目だけに頼らず鼻と耳もきっちり鍛えてきたんだよ!!」


目が見えなくても他の感覚で流星を捉えて攻撃した。雷堂の度胸と戦闘センスが攻撃を成功させた。



左目を失った流星だが、それでも負けない。


「がああああああ!!!!!!」


雷堂のパンチで一瞬のけ反りそうになりながらも雄叫びを上げながら再び雷堂に向かっていった。



ゴッ!!!!!!


雷堂の頭突きが流星にまたしてもクリーンヒットした。雷堂の攻撃はミスしない。重要な局面で確実に当ててくる。



「見えなくてもわかるぜぇ? てめぇもう体力の限界だろ? さらに動きが鈍くなってるぜぇ? 今のてめぇなら、オレ様でも避けられそうだぜ!!」



ドムッ!!!!!!


雷堂のパンチが流星の腹に突き刺さる。

流星はたまらず吐いた。



「終わりだ、提央町最強!!!!!!」



雷堂の鉄拳乱打。すべてが流星にヒットし、フルボッコ。



ドカァ……ン!!!!!!



雷堂の乱打で吹き飛ばされた流星の身体は本日最高の勢いで壁に叩きつけられた。



「……ふーっ……やっと目が見えてきたぜぇ……

……お? もう決着ついたみてーだな」



結衣も真里奈も星羅も、ピクリとも動けず呆然としていた。



「……ぅ……ぁ……くっ……」


壁が破壊されて煙が立ち上がる。その煙の中から聞こえるうめき声。消え入るような声だが間違いなく流星の声。

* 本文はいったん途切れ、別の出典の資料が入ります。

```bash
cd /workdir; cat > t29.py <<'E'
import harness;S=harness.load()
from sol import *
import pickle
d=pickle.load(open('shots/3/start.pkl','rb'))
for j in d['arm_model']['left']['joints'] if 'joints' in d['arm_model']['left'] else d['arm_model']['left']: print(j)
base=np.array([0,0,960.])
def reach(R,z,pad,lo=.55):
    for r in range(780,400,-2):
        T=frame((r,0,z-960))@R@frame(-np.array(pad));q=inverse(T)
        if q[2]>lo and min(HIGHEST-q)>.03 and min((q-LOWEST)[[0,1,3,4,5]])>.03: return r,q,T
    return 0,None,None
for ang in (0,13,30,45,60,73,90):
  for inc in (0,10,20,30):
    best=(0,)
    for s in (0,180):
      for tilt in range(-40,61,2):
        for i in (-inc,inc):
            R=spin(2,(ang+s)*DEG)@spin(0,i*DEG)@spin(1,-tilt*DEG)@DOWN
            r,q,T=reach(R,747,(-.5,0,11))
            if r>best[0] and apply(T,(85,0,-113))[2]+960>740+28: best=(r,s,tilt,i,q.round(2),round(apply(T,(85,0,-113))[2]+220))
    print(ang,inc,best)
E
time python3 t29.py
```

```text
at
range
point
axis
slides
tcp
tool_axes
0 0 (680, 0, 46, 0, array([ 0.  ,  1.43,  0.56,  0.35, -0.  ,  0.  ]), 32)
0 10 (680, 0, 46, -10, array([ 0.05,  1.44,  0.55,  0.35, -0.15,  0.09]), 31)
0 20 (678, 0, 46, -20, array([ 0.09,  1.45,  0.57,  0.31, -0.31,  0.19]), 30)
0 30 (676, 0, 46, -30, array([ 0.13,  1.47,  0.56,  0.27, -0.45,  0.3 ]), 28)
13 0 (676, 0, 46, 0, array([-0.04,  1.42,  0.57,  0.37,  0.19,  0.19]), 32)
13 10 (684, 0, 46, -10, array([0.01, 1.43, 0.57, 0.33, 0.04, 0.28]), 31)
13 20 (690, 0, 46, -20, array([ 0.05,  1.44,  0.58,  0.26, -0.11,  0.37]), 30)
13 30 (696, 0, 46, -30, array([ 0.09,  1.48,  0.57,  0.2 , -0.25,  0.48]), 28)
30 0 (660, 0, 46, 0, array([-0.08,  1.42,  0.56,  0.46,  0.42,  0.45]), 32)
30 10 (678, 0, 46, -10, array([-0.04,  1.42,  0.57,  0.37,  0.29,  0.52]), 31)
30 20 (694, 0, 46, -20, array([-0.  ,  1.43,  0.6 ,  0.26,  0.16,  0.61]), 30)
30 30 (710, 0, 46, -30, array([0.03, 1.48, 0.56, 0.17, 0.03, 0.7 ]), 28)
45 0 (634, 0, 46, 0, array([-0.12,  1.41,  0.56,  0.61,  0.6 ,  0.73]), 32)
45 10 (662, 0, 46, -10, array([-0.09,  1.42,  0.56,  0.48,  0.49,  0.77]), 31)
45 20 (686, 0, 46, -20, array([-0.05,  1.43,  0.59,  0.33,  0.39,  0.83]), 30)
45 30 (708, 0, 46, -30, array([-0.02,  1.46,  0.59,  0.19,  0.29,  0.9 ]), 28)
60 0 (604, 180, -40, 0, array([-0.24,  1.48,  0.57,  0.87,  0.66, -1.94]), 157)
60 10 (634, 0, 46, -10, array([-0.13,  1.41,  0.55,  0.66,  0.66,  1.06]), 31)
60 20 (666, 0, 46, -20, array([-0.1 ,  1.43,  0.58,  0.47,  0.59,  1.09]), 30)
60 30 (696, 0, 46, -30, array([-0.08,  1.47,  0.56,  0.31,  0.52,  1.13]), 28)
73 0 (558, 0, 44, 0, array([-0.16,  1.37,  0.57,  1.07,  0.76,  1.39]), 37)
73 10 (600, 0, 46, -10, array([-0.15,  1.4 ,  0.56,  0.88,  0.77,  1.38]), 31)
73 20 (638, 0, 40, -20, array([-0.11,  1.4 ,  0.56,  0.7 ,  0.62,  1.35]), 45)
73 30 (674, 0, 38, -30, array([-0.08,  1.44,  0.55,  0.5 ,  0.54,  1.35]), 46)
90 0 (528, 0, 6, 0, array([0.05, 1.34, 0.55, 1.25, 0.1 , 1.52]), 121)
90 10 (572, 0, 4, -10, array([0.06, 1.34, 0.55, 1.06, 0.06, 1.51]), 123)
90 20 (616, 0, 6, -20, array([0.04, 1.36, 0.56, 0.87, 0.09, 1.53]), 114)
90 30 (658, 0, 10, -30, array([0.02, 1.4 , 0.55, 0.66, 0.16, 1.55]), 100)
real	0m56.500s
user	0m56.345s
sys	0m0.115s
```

「……へぇ……ほんのわずかだがまだ意識があるのか。だがもう立てねぇだろォ?

オレ様の勝ちだ、南場流星」



「……っ……ぁ……う……」


煙が晴れてきて、仰向けに横たわる流星の姿がそこにあった。


「っ……ウソだ……ウソだ……このオレが……このオレが……

このオレが……負けるわけがねぇ……! これは悪夢だ……こんなことありえねぇ……!」


まだ負けてない、まだ戦える。流星はそう信じて、立ち上がろうとする。


「立て……立て……! オレの身体立て……!! 動け……動け……」


しかし動かない。指一本すらまともに動かせない。ピクピクと痙攣するだけ。



結衣が欲しい。だから勝つ、絶対に勝つ。


「今動かないでいつ動くんだ……!! 動け! 動けってんだよ……!!!!!!」


気持ちだけは今でも爆発力があるが、動かないものは動かない。無情にも動くことはなかった。



―――ピーッ


電子音が鳴った。菅原のスマホである。



「20時、ですね。提央祭終了の時間です。

現在戦闘可能なのは雷堂さんだけ。決まりですね。

5月提央祭の優勝者は―――雷堂炎次郎さんに決定です!!!!!!」



マイク越しの菅原の声が、ショッピングモール全体に響き渡った。

たった今、5月の提央祭が終了した。



「よーーーっしゃあ!!!!!! 勝ったぜぇぇぇ!!!!!!

勝った! 勝った!! 勝った!! 南場流星に勝ったぜぇ!! この瞬間のためにオレ様は今までずっと頑張って鍛えてきた!! 努力が報われたんだ嬉しいぜぇぇぇ!!

ハハハハハハ!! ハハハハハハ!! ハハハハハハ……!!」



ショッピングモール全体に雷堂の勝利の喜びが響く。

雷堂の声以外はすべて静かなものだった。流星は倒れて動けないまま、虚ろな目でぼんやりと空を見ていた。